Биаст подошел и встал рядом с Ингри, настороженно посматривая на него. На его лице были написаны смешанные чувства – и растерянность, и вызов. Безуспешно пытаясь помочь себе иронией, он пробормотал:
– Не следует ли мне называть вас здесь «сир»?
– Вам нет надобности как-нибудь меня называть: достаточно выполнить то, что от вас требуется. С Фарой все в порядке? – Ингри кивнул в сторону все еще поникшей принцессы, к которой подходила Халлана.
– Я предлагал отвести ее туда, где ждут Симарк и слуги священнослужителей, но она отказалась. Она говорит, что желает быть свидетельницей…
– Она это заслужила. – К тому же она была единственной, кто знал обо всем, что делал Хорсривер, – с момента смерти ее отца до… до того, что могла принести с собой эта ночь. Если ему удастся выжить, это могло оказаться важным. «Если же не выживу, то, возможно, еще более важным…»
– Воины по большей части окажутся вашими, как я подозреваю, – сказал Ингри Биасту. – У древних королей было две обязанности: вести своих воинов в бой и приводить их обратно, домой. О второй из них Хорсривер в своем безумии и отчаянии забыл. Что касается этих воинов Древнего Вилда, их долг перед королем выполнен; остается только долг короля перед ними. Эта ночь, – вздохнул Ингри, – будет долгой.
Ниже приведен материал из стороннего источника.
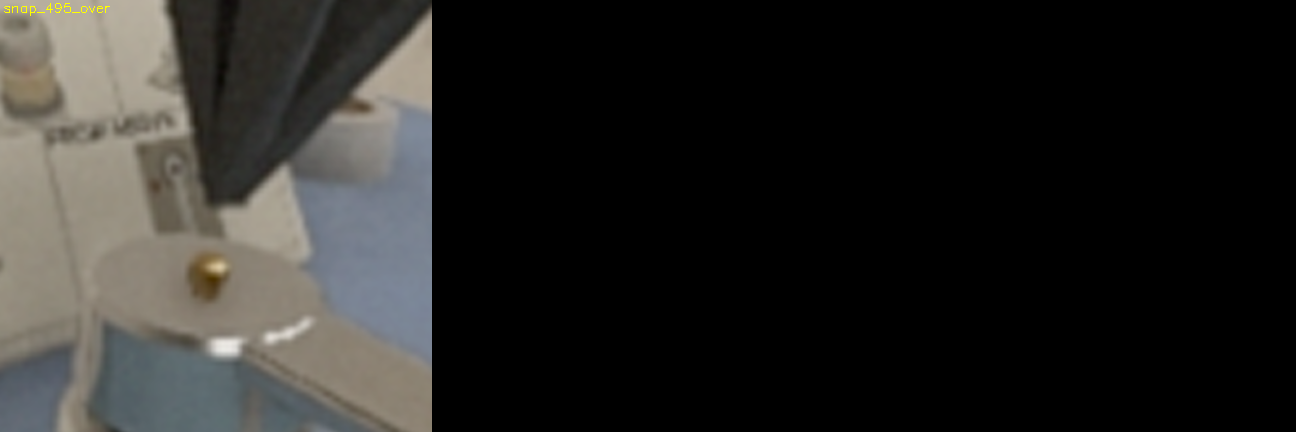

Биаст сглотнул и коротко кивнул.
– Продолжайте.
Ингри оглядел призрачных воинов, которые снова начали напирать, и обратился к ним, повысив голос, хотя в этом, возможно, и не было надобности: каждое его слово было слышно повсюду на Кровавом Поле:
– Не опасайтесь быть забытыми, родичи. Моя вахта не закончится, пока вы не будете освобождены от вашей.
Перед ним преклонил колено молодой светлобородый воин – первый из длинной череды юношей, многие из которых были ужасно изувечены. Ингри выпускал на свободу одного животного за другим – кабанов и медведей, лошадей и волков, оленей и рысей, соколов и барсуков. Биаст присматривался к каждому из тех, кто проходил через его руки, словно видя в них собственное пугающее отражение.